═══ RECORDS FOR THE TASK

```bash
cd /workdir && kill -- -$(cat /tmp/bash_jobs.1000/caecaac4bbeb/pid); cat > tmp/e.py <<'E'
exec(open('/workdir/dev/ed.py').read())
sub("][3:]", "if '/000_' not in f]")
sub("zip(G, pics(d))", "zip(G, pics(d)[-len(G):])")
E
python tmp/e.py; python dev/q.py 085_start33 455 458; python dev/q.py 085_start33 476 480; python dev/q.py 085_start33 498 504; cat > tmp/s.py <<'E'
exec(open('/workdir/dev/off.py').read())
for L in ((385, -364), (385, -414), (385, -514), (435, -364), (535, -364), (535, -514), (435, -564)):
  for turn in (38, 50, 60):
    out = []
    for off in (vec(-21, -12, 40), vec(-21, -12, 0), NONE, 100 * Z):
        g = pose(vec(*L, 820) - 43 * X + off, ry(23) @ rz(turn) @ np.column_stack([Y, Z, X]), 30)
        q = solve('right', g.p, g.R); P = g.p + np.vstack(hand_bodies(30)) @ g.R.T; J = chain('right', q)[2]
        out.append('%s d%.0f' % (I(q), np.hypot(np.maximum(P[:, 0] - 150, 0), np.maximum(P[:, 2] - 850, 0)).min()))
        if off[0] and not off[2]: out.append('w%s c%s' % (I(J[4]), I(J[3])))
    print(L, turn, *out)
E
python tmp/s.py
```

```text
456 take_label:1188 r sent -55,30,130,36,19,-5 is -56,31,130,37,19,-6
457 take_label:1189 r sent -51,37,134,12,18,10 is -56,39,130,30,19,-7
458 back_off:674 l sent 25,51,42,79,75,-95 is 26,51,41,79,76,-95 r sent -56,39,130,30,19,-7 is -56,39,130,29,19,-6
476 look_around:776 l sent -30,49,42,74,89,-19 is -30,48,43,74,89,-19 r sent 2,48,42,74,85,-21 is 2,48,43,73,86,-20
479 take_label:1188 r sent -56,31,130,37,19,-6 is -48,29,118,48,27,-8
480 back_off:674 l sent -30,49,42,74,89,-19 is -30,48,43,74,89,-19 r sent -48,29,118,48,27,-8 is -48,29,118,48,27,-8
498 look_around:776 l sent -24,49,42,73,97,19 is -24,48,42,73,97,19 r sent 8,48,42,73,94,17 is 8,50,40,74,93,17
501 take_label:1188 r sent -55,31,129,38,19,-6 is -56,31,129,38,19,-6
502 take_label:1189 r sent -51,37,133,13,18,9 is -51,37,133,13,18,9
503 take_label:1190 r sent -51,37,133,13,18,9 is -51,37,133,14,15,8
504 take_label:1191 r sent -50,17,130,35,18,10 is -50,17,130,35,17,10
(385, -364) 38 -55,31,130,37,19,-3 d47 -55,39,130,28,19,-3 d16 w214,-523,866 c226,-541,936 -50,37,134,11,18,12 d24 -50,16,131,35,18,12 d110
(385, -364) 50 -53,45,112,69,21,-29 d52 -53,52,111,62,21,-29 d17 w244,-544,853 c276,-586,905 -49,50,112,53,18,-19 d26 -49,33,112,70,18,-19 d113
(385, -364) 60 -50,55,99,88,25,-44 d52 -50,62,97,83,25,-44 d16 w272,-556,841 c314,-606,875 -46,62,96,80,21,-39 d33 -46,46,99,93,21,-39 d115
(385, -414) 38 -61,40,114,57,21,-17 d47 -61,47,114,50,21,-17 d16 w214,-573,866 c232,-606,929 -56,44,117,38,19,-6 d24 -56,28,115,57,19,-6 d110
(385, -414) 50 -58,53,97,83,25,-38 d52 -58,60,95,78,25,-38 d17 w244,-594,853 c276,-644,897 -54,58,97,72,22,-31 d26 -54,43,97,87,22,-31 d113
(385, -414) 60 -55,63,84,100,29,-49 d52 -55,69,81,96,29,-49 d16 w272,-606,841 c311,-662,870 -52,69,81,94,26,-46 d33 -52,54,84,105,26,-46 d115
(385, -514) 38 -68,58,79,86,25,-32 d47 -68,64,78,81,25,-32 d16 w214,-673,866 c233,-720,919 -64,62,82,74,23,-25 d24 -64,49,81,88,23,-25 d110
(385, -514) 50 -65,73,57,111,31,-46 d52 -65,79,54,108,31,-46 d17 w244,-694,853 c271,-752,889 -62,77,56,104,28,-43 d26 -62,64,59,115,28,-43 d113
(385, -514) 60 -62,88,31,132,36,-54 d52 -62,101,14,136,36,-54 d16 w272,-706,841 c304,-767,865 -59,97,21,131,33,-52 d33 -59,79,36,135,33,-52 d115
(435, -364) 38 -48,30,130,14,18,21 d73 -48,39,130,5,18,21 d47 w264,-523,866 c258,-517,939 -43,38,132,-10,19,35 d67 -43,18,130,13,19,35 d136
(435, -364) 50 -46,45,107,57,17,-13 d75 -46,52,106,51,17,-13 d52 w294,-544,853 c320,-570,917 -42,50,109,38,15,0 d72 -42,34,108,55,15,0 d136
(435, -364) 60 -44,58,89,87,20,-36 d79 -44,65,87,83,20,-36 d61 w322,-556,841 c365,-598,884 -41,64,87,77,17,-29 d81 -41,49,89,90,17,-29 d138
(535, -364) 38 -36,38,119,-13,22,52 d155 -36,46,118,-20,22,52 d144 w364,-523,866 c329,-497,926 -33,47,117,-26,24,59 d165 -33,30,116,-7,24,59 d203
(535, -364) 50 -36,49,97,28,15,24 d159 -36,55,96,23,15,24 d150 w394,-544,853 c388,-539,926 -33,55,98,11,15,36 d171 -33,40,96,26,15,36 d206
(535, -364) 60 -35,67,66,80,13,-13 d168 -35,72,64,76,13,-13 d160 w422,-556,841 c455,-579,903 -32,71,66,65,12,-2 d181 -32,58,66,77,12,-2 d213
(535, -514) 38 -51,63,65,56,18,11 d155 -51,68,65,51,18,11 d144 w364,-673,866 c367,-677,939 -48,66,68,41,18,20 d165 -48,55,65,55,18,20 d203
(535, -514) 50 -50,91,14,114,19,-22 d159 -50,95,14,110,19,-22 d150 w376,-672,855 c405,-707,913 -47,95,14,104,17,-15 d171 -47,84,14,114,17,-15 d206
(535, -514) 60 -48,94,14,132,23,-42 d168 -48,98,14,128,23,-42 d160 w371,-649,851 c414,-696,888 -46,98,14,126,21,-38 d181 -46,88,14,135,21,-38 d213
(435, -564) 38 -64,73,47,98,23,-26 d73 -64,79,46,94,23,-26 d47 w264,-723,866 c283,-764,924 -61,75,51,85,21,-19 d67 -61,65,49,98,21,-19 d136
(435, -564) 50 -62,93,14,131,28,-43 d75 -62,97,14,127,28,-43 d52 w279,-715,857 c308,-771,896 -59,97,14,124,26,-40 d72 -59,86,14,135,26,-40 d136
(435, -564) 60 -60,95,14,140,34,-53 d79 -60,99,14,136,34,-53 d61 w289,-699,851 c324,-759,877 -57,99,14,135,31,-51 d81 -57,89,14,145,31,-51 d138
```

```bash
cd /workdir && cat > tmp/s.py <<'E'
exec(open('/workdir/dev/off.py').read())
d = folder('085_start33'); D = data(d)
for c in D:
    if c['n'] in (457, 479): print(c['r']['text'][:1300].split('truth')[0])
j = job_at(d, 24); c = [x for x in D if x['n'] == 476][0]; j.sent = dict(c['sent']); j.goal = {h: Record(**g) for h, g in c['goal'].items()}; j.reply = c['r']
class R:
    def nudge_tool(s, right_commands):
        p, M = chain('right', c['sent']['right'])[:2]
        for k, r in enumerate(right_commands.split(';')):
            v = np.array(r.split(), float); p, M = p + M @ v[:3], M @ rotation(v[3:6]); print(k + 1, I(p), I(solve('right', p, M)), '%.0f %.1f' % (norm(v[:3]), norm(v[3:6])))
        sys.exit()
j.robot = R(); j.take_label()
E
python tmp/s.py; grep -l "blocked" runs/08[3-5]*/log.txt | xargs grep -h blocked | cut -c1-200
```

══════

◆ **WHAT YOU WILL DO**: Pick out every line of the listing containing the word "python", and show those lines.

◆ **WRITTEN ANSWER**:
python tmp/e.py; python dev/q.py 085_start33 455 458; python dev/q.py 085_start33 476 480; python dev/q.py 085_start33 498 504; cat > tmp/s.py <<'E'
python tmp/s.py
python tmp/s.py; grep -l "blocked" runs/08[3-5]*/log.txt | xargs grep -h blocked | cut -c1-200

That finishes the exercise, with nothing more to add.